She first began while at school and then in university, in the 1970s.
“I’ve volunteered for ever… for years and years,” she says.
“I’m one of those people.”
At the time she began the volunteering journey, she didn’t know it would take her around the world.
Finding the passion and caring for others
As a young adult, Maggy trained to be a nurse, before moving to the UK for work and volunteering with an HIV support service, in the 1980s.
Amidst a surge in cases there was low public awareness about the virus, and Maggy wanted to help reduce the stigma.
Through that work, she discovered a passion for teaching and obtained a Diploma of Education.
Maggy began working for an HIV clinic in Sydney in 1990, where she trained teams of information line volunteers.
She also traveled around New South Wales as a nurse educator.
Sharing the knowledge
Maggy went on to work for the HIV clinic in a variety of roles for more than 30 years.
During that time, she worked on HIV training projects across the Asia-Pacific, including Thailand, Indonesia, Cambodia, Tonga, Samoa, Fiji and the Solomon Islands.
Through these teaching roles, Maggy helped to empower local communities at a grassroots level. As she puts it, she was “training the trainers.”
After that, Maggy took a year off to complete a Fulbright Scholarship to the United States and spent a number of years teaching during the summer in the US state of Connecticut. She even taught online before retiring just last year.
Creating community
Maggy and her husband Chris moved from Sydney to Castle Forbes Bay in the Huon Valley 19 years ago.
“We both wanted to move out of town, and we had thought of the central west of New South Wales,” said Maggy.
“Then we did our first trip down here and thought let’s move here!”
“We’d been due for a holiday, and there was the scenery, the food. It’s not cut off from culture. We could do everything we wanted.”
They began volunteering straight away.
A huge contribution
Fast forward to 2024, and along with Chris, Maggy is now a much-valued local volunteer.
She has been involved for many years with the Castle Forbes Bay Landcare Group, including as Secretary.
The group has regular working bees and looks after a number of sites around Castle Forbes Bay, including the cemetery grounds (pictured), the Yellow Boot Walk, and Harwoods Common.
The Common is a 2.5 acre plot of formerly swampy land owned by Council.

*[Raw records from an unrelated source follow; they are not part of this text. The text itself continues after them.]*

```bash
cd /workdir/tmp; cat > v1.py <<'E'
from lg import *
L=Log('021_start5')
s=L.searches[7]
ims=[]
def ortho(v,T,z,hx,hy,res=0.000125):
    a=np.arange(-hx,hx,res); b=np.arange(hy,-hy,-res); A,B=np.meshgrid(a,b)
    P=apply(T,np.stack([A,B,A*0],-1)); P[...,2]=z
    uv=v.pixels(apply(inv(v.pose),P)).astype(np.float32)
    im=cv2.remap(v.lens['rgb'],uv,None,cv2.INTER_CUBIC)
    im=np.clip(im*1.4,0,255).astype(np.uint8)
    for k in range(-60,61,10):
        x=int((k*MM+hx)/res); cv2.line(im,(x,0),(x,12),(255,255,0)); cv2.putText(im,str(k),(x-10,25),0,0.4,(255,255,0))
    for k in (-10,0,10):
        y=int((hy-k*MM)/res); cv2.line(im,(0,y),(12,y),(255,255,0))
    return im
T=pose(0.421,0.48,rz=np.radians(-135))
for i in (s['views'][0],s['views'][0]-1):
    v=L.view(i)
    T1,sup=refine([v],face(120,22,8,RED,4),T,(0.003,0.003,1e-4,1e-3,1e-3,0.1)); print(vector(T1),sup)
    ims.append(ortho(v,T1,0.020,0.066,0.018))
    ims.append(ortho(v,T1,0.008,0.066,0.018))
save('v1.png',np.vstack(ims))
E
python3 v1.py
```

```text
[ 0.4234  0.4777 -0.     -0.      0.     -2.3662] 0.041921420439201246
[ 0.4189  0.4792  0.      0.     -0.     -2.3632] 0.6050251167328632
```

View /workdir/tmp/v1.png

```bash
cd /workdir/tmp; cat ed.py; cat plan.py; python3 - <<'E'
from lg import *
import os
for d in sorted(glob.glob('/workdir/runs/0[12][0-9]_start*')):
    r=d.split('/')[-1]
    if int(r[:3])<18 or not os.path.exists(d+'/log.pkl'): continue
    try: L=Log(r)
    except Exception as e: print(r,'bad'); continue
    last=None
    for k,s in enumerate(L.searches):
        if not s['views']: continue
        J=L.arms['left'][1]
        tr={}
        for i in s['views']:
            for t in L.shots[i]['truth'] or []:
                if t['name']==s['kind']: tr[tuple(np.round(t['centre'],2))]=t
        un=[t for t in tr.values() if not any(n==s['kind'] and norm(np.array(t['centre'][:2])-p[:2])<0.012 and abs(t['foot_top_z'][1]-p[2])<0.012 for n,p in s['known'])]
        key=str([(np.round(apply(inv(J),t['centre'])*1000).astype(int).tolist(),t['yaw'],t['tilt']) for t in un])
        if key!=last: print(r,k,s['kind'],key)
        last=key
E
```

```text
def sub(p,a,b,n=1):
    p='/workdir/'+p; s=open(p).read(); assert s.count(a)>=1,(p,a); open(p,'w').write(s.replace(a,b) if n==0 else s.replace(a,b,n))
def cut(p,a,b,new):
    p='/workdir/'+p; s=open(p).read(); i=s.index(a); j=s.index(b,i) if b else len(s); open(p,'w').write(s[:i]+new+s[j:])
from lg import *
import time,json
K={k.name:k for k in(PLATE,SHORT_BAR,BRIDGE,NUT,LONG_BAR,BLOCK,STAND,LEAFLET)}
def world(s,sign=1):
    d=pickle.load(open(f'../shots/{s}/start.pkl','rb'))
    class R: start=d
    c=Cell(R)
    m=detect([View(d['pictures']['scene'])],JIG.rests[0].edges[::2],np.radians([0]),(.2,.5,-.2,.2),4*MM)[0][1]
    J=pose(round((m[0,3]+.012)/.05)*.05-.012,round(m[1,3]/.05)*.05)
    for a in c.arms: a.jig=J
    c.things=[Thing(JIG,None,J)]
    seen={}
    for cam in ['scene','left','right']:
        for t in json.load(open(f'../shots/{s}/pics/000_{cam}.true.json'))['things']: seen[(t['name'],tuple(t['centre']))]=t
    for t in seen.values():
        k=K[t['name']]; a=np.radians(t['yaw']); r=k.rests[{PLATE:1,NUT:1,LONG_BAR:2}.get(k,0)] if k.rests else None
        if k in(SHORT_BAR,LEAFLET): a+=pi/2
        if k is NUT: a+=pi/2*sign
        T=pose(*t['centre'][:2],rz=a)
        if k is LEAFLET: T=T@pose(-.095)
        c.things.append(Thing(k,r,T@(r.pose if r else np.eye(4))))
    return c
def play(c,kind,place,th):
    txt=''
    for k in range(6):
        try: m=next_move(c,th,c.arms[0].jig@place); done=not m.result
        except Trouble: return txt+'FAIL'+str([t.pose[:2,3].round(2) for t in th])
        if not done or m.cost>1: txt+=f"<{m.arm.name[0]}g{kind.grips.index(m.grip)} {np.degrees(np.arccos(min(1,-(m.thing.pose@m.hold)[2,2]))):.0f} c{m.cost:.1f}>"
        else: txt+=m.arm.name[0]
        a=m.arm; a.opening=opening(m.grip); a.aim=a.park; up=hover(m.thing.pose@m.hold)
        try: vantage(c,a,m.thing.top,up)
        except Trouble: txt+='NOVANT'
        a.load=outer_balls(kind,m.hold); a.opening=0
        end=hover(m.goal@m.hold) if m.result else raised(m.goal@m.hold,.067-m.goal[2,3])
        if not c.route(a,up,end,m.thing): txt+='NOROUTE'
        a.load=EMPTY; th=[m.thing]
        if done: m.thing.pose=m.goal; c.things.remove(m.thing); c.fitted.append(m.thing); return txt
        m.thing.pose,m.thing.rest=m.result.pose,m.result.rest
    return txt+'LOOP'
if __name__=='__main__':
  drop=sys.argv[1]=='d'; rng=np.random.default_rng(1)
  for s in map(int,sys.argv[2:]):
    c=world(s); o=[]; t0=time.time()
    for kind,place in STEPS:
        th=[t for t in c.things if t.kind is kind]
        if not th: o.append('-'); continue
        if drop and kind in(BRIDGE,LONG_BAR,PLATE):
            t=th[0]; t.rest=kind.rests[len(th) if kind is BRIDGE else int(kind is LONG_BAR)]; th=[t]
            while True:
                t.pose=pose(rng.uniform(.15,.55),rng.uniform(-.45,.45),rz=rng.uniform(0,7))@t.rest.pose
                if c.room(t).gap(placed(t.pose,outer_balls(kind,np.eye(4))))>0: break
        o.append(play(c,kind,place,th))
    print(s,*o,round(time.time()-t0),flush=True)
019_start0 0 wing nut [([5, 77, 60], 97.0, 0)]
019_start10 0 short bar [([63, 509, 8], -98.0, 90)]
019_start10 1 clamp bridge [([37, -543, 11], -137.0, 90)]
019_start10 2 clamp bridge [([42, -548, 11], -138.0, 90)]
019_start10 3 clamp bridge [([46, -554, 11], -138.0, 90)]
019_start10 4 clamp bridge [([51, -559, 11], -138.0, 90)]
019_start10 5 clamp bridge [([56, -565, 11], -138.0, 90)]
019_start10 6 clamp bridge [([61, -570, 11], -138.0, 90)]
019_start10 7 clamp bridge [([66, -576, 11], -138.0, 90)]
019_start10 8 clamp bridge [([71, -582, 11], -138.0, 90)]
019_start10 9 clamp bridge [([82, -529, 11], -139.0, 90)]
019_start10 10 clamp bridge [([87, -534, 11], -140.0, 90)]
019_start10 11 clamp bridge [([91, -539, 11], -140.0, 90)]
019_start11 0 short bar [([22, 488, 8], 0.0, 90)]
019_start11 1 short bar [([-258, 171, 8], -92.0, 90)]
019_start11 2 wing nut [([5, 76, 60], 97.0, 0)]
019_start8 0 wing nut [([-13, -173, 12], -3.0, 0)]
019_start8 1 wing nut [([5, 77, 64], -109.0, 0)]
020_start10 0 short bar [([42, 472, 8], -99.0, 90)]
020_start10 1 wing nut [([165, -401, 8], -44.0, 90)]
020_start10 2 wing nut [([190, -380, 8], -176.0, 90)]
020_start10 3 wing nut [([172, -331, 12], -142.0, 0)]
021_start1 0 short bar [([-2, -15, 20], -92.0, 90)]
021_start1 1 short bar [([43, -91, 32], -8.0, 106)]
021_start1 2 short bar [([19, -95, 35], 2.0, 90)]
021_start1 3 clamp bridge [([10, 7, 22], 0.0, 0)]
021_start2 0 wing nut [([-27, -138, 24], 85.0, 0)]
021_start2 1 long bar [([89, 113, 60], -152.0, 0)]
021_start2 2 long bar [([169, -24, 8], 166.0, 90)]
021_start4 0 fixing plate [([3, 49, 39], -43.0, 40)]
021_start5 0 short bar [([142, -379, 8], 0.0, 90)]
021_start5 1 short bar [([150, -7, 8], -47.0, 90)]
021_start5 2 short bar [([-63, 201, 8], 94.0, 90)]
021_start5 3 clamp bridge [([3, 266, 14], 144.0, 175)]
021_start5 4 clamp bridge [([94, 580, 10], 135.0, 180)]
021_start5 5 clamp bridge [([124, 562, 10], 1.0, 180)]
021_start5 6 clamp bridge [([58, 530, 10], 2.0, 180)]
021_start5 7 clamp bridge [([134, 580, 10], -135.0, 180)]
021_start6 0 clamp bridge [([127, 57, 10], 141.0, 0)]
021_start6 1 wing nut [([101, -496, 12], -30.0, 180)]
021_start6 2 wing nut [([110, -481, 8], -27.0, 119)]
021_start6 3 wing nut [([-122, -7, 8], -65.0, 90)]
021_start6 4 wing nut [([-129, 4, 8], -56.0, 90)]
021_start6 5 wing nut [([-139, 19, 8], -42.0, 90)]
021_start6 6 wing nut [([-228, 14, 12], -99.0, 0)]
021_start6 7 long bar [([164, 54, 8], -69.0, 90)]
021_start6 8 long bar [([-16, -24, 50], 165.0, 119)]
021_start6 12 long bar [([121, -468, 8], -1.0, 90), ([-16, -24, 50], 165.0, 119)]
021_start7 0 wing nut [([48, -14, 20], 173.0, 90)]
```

The Landcare Group has been working for many years to rehabilitate the site, including a track to a waterfall at the top of the block.
Talks have been underway about the land’s future as a community space.
Then there’s the Castle Forbes Bay Recreation Ground, gifted to the community as a cricket ground in the 1920s and overseen now by a group of local trustees.
When the cricket club moved to Franklin in 2019, it became the Castle Forbes Bay Recreation Club.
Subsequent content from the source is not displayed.